Selasa, September 27, 2016

Asas Ne Bis in Idem – By Johan Elvianus Hondro and Selamata

Asas “Ne Bis in Idem atau asas “Tiada Penuntutan untuk Kedua Kalinya terhadap Subjek Hukum yang Telah Diputus Pengadilan dan Putusan tersebut Telah Memiliki Kekuatan Hukum Tetap” dalam Hukum Pidana positif Indonesia diatur dalam Pasal 76 Kitab Undang-Undang Hukum Pidana.

Asas Ne Bis in Idem – By Johan Elvianus HondroMenurut Pasal 76 ayat (1) Kitab Undang-Undang Hukum Pidana: “Kecuali dalam hal putusan hakim masih mungkin diulangi, orang tidak boleh dituntut dua kali karena perbuatan yang oleh hakim Indonesia terhadap dirinya telah diadili dengan putusan yang menjadi tetap. Dalam artian hakim Indonesia, termasuk juga hakim pengadilan swapraja dan adat, di tempat-tempat yang mempunyai pengadilan-pengadilan tersebut.”

Menurut Pasal 76 ayat (2) Kitab Undang-Undang Hukum Pidana: Jika putusan yang menjadi tetap itu berasal dari hakim lain, maka terhadap orang itu dan karena tindak pidana itu pula, tidak boleh diadakan penuntutan dalam hal: 1. putusan berupa pembebasan dari tuduhan atau lepas dari tuntutan hukum;  2. putusan berupa pemidanaan dan telah dijalani seluruhnya atau telah diberi ampun atau wewenang untuk menjalankannya telah hapus karena daluwarsa.







Lihat asas lainnya: 
Asas “The Presumption of Innocence atau asas “Praduga Tak Bersalah”.

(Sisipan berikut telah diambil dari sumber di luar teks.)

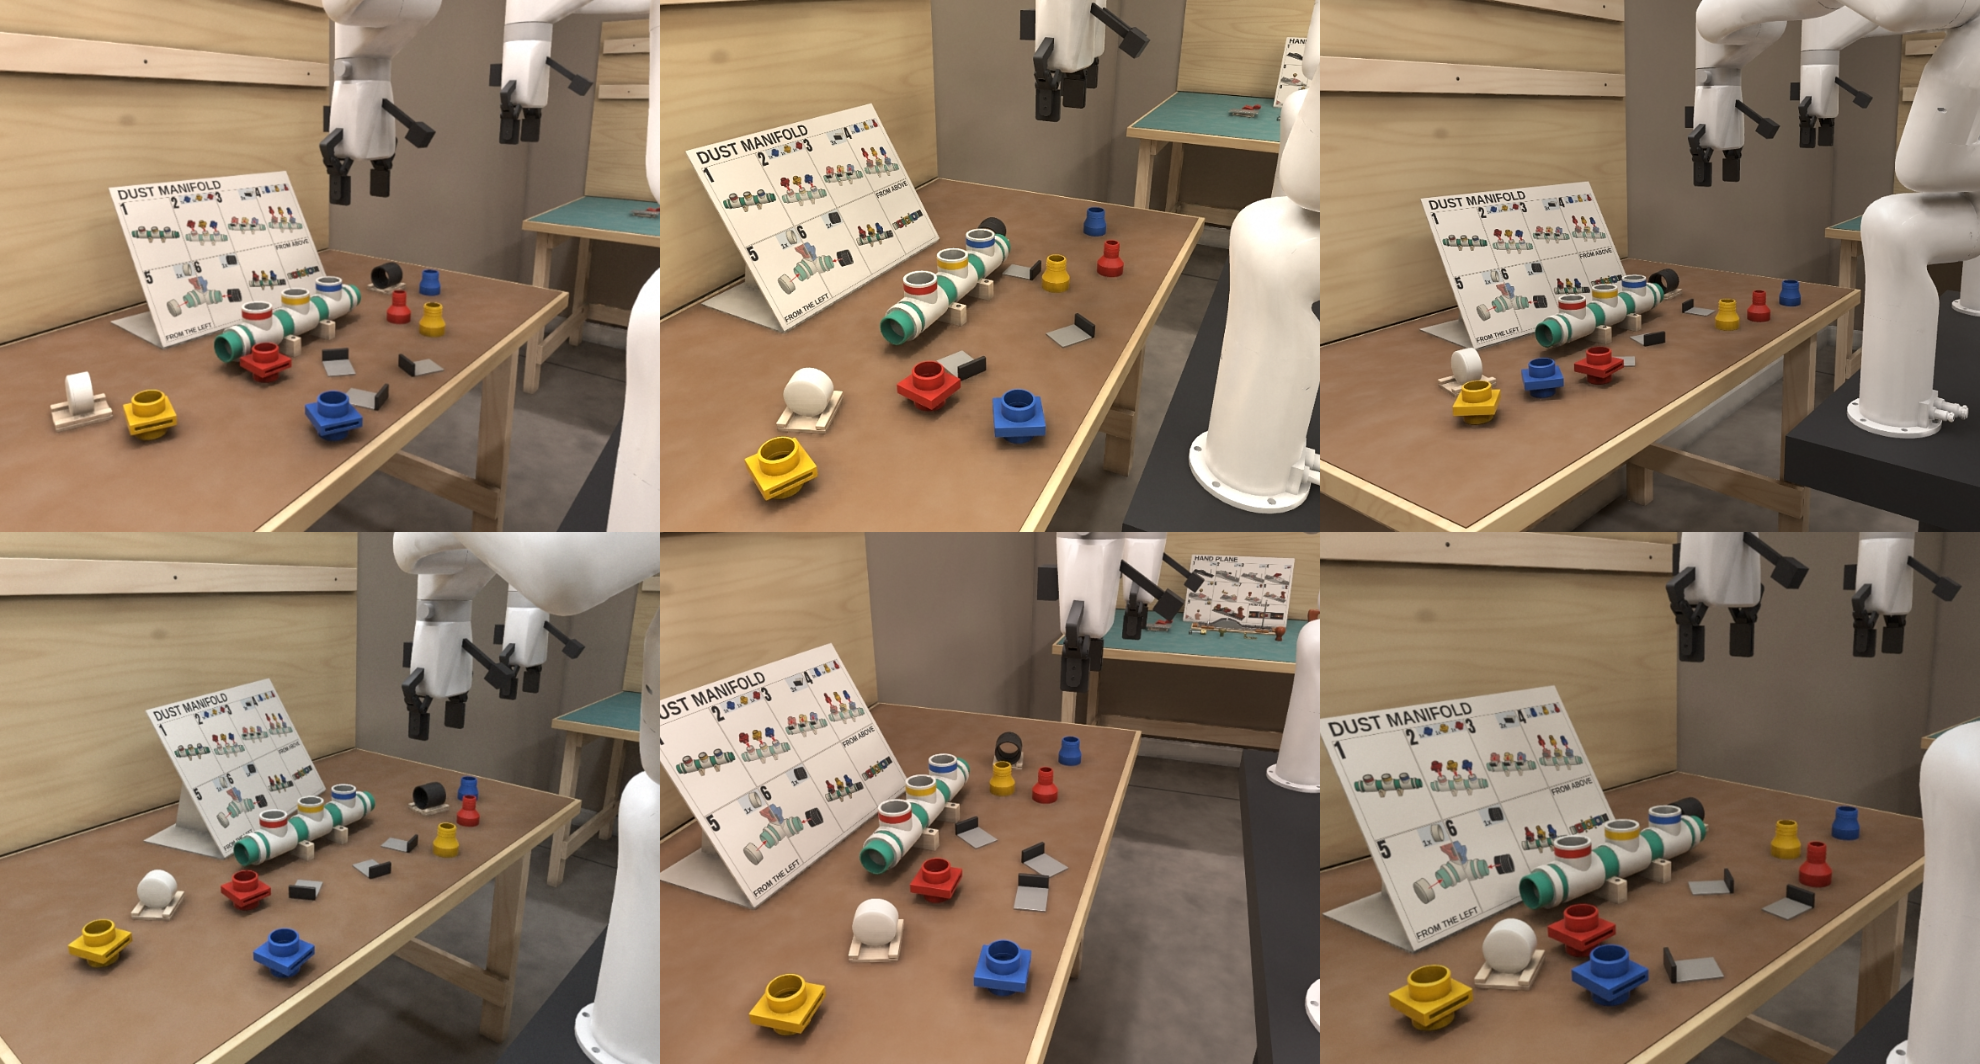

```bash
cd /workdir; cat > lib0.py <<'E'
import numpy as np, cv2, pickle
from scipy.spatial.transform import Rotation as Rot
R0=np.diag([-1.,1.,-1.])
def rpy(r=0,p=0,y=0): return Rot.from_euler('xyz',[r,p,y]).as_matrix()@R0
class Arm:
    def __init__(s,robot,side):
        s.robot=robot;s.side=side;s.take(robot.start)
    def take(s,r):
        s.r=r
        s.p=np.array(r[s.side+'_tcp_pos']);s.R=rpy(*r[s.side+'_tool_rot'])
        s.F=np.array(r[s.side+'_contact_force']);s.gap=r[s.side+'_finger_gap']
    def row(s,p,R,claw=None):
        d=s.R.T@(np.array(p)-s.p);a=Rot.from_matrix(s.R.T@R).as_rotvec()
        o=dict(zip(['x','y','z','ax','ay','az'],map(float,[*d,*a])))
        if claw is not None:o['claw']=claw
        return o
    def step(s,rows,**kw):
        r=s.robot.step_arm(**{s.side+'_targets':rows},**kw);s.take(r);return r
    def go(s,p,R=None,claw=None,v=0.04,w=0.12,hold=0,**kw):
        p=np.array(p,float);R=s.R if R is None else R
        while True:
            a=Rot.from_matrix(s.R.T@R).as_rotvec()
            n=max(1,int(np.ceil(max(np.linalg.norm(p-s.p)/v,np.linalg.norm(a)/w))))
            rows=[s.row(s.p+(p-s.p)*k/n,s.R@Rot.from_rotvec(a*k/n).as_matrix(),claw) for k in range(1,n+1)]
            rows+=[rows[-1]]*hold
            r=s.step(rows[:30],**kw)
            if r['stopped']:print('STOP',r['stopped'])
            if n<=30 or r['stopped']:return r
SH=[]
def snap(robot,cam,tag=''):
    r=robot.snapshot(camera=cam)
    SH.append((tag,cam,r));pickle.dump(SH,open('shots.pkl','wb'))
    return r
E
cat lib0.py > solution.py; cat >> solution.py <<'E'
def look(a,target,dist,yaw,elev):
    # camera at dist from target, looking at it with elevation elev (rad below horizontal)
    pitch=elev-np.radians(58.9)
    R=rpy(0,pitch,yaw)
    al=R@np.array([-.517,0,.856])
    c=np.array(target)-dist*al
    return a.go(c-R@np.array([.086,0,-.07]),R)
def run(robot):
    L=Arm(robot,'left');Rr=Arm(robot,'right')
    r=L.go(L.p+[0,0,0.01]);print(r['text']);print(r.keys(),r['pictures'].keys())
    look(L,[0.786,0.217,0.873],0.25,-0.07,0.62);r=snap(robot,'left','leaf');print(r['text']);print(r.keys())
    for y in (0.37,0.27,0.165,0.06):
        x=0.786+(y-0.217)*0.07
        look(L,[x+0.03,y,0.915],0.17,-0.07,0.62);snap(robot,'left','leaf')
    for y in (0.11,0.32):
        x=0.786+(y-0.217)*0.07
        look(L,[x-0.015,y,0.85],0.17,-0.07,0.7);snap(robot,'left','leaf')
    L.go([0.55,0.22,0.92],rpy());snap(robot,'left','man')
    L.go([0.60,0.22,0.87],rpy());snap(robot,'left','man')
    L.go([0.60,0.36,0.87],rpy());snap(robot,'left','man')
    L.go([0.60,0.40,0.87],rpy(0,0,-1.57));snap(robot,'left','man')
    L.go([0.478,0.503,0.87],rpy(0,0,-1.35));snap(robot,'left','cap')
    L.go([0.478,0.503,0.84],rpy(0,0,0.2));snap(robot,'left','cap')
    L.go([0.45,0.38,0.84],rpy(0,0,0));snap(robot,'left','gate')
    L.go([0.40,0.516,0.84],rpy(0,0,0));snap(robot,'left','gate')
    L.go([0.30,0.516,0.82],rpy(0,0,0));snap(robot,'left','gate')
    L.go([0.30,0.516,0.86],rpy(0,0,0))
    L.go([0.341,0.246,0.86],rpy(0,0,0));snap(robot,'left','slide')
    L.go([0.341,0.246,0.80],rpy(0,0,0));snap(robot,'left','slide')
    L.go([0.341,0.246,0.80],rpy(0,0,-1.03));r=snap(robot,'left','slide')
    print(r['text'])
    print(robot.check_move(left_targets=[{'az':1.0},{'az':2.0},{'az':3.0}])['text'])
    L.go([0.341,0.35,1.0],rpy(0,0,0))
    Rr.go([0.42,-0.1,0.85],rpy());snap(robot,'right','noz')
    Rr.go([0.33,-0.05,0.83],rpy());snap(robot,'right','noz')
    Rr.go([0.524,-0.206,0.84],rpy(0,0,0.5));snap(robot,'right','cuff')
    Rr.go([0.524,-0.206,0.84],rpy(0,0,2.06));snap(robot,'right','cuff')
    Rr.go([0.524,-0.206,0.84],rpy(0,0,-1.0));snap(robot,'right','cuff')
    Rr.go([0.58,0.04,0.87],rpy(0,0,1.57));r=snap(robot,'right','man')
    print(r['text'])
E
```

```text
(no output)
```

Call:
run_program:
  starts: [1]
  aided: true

Asas The Presumption of Innocence – by Edison Hulu and Fauzan Gunovan

Asas The Presumption of Innocence – By Edison HuluAsas “The Presumption of Innocence atau asas “Praduga Tak Bersalah” dalam Hukum Pidana positif Indonesia diatur dalam dua undang-undang, yaitu Undang-Undang Nomor 8 Tahun 1981 tentang Kitab Undang-Undang Hukum Acara Pidana (KUHAP) dan Undang-Undang Nomor 48 Tahun 2009 tentang Kekuasaan Kehakiman.

Menurut Butir 3 huruf c Penjelasan Umum KUHAP, disebutkan bahwa: “Setiap orang yang disangka, ditangkap, ditahan, dituntut dan atau dihadapkan di muka sidang pengadilan, wajib dianggap tidak bersalah sampai adanya putusan pengadilan yang menyatakan kesalahannya dan memperoleh kekuatan hukum tetap.”


Menurut Pasal 8 ayat (1) Undang-Undang Nomor 48 Tahun 2009 tentang Kekuasaan Kehakiman, disebutkan bahwa: “Setiap orang yang disangka, ditangkap, ditahan, dituntut, atau dihadapkan di depan pengadilan wajib dianggap tidak bersalah sebelum ada putusan pengadilan yang menyatakan kesalahannya dan telah memperoleh kekuatan hukum tetap.”